After much wrangling, I’ve managed to get the first step in my email setup working (well, I can logon to it, at least!)
The challenge here was getting Dovecot to talk to my OpenLDAP service. Ostensibly a fairly simple thing, made far more complicated in the end due to the lack of good LDAP management tools and, as usual, flawed answers on the Internet.
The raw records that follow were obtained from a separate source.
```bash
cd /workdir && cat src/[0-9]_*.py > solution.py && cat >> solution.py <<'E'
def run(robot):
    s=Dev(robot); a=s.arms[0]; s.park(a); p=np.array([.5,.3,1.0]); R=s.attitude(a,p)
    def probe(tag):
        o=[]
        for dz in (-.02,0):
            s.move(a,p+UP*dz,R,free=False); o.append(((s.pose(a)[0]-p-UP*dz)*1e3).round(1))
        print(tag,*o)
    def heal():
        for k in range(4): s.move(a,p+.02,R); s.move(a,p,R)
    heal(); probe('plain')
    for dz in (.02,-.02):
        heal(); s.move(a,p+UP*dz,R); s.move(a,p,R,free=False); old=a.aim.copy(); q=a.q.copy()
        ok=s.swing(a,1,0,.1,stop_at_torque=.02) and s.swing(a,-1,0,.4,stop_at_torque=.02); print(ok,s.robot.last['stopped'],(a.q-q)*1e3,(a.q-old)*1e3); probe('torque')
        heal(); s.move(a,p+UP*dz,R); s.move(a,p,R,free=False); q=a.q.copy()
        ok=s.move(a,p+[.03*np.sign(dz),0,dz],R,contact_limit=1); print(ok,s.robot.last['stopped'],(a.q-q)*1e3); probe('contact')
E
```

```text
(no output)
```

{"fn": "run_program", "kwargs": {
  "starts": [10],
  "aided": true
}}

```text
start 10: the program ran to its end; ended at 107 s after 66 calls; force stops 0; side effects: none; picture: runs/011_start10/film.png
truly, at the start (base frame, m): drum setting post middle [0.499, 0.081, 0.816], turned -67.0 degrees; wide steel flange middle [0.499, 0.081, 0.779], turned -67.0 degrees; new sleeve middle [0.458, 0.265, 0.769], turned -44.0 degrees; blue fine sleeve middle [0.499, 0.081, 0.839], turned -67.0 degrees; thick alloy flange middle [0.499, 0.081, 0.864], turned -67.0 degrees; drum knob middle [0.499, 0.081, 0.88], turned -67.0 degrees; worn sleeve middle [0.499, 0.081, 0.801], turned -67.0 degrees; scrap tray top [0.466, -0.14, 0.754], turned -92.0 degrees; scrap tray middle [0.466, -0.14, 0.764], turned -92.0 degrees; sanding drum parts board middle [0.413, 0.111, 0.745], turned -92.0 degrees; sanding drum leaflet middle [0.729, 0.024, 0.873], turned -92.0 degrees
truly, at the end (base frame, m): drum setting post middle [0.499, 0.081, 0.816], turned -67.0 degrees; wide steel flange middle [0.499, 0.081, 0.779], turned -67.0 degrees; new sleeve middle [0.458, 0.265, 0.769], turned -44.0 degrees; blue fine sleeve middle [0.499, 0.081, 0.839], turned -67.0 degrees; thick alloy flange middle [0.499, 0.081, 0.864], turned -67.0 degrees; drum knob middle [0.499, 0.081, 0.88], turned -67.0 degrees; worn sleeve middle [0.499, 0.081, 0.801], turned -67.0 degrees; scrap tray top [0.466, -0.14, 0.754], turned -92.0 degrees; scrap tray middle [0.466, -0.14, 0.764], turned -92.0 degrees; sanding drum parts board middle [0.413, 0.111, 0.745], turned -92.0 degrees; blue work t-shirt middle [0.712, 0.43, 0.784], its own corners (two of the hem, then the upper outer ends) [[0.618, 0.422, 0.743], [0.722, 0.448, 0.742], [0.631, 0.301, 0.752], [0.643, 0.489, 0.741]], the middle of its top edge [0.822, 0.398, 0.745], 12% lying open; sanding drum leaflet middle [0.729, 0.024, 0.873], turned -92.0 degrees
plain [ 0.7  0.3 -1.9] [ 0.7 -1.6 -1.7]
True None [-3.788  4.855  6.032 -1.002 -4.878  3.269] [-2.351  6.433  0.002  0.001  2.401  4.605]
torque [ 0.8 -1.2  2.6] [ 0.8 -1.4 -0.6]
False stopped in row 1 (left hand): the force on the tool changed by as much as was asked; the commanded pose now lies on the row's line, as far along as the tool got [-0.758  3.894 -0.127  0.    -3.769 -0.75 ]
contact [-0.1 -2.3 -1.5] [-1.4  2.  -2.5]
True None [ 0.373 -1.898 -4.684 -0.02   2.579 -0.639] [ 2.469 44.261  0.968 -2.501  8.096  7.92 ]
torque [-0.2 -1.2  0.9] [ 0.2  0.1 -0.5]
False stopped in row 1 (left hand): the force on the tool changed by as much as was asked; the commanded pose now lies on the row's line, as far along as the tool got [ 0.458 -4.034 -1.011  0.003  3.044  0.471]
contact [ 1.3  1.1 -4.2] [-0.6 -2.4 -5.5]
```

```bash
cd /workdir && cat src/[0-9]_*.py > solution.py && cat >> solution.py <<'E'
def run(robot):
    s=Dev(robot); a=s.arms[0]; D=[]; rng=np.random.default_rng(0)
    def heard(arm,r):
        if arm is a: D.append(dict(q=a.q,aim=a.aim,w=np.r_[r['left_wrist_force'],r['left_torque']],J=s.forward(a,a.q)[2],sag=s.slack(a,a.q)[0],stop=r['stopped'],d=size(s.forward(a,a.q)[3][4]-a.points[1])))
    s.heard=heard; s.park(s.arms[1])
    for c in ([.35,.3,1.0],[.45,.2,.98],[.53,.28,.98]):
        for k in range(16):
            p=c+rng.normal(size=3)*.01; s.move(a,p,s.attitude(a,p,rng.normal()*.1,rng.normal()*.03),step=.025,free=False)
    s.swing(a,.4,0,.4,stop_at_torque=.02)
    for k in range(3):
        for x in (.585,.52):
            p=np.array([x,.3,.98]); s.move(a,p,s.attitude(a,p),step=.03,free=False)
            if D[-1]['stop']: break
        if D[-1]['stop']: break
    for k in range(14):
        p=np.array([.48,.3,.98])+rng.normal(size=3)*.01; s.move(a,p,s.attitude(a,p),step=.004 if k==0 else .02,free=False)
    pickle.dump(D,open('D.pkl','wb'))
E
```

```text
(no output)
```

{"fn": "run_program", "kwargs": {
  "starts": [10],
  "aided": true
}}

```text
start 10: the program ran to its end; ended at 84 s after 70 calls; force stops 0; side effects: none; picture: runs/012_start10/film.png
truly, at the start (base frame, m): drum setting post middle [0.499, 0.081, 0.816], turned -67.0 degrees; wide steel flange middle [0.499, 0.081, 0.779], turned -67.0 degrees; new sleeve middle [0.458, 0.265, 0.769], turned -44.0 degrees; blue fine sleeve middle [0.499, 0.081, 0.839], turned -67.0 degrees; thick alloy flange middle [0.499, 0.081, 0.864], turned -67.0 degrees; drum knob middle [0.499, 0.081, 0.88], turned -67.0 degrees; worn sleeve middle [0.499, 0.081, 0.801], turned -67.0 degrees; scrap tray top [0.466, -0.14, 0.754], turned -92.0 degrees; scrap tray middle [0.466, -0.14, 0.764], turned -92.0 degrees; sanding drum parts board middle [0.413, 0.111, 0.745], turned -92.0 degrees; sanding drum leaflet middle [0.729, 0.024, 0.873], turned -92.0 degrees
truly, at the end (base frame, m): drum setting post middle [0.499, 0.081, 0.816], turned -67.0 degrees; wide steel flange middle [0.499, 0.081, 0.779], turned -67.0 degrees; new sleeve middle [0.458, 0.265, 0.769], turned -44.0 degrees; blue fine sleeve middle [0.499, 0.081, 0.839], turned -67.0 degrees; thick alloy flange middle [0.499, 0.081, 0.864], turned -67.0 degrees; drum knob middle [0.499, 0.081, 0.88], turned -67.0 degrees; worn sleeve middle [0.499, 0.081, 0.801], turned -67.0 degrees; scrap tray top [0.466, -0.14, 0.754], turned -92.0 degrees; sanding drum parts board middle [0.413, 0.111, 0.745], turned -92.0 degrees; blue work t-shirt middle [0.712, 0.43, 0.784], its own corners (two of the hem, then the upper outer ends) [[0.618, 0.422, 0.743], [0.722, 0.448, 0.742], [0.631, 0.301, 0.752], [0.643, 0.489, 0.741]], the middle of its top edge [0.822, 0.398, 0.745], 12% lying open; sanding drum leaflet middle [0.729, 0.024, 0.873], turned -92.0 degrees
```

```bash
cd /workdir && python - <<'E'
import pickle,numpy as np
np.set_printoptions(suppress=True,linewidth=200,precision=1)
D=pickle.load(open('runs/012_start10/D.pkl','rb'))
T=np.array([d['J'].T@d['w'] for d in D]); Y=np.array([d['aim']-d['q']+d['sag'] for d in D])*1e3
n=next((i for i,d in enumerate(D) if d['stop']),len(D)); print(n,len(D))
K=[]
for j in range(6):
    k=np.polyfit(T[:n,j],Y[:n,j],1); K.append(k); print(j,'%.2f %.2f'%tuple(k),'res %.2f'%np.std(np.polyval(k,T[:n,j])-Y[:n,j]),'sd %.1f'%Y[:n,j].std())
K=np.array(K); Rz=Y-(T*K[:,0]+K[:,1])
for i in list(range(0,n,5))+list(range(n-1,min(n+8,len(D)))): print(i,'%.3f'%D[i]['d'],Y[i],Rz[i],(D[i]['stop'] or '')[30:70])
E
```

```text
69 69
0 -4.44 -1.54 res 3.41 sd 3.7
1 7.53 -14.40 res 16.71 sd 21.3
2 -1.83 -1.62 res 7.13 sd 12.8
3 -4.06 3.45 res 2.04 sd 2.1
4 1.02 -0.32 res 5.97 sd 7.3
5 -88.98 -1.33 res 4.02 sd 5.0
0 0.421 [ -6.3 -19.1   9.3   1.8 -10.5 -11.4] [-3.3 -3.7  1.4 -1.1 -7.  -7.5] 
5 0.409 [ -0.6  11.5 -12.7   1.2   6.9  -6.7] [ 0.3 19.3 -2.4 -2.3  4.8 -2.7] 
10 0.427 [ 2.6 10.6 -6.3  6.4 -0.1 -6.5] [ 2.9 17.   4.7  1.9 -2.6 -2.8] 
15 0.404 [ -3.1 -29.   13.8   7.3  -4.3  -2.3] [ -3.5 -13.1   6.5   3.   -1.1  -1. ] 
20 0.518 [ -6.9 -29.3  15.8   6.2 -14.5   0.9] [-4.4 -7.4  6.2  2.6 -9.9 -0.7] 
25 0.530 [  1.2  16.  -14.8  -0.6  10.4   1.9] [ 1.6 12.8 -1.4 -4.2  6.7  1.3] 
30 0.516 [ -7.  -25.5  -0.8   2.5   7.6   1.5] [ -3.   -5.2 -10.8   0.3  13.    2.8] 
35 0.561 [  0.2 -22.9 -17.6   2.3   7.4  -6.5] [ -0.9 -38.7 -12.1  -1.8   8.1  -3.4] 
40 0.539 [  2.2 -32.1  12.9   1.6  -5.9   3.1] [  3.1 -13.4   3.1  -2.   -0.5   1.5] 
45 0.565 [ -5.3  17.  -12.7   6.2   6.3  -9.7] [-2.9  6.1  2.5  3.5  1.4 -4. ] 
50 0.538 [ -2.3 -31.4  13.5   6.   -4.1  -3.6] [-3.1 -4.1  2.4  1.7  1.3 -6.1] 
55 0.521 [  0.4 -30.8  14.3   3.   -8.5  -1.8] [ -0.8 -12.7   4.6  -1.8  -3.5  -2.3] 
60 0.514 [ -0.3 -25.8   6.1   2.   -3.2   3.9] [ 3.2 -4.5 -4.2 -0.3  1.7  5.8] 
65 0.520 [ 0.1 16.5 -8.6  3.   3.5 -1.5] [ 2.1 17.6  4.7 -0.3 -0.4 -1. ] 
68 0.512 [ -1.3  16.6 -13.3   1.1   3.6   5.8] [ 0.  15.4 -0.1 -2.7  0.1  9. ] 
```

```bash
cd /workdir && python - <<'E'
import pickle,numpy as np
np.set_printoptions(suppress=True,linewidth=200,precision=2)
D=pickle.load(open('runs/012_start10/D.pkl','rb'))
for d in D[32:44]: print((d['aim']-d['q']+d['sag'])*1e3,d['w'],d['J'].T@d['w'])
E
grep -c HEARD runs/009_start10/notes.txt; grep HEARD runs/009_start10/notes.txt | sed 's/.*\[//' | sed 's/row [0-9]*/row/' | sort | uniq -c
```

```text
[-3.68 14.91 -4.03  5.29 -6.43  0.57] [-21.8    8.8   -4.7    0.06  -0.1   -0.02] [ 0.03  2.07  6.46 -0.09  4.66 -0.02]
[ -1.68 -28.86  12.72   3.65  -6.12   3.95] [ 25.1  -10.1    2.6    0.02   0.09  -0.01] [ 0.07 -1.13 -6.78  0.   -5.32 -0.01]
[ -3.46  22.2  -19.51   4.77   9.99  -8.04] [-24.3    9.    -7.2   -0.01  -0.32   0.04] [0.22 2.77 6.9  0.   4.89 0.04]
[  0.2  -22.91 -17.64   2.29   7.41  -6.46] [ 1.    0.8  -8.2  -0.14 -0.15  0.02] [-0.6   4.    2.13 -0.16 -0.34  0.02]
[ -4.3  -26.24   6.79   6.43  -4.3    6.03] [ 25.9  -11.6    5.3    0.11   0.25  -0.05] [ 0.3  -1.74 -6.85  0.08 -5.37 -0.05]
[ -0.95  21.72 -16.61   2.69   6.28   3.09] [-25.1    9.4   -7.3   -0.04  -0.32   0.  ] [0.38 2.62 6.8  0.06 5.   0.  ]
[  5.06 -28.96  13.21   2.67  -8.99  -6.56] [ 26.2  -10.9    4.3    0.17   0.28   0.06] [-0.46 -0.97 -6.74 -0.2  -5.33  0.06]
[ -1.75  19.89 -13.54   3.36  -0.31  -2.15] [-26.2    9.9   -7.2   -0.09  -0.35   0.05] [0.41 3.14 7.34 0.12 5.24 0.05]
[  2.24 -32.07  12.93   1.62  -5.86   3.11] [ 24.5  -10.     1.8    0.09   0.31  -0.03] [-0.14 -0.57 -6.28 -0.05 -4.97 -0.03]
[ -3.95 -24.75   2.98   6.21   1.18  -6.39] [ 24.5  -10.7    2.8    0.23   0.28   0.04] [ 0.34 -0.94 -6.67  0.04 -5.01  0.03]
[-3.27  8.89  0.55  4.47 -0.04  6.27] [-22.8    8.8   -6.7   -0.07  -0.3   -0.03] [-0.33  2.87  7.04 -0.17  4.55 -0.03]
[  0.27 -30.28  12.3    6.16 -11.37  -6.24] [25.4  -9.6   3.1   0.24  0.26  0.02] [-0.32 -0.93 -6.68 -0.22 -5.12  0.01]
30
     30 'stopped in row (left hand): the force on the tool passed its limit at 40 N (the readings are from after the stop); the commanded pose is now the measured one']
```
The tricky thing is allowing clients to authenticate via LDAP. in order to do that, Dovecot needs to bind to an account on the LDAP server which can see the users’ passwords. The Ubuntu page on OpenLDAP explains how the LDAP ACLs can be listed, and then suggests this page for more information on LDAP ACLs. And that page is completely out of date. It talks about the /etc/ldap/slapd.conf file and how the ACLs are listed and can be edited there.
There are, as part of the standard openldap installation, ACLs in /etc/ldap/slapd.conf. They just don’t do anything. They are there in the configuration file, but they do nothing.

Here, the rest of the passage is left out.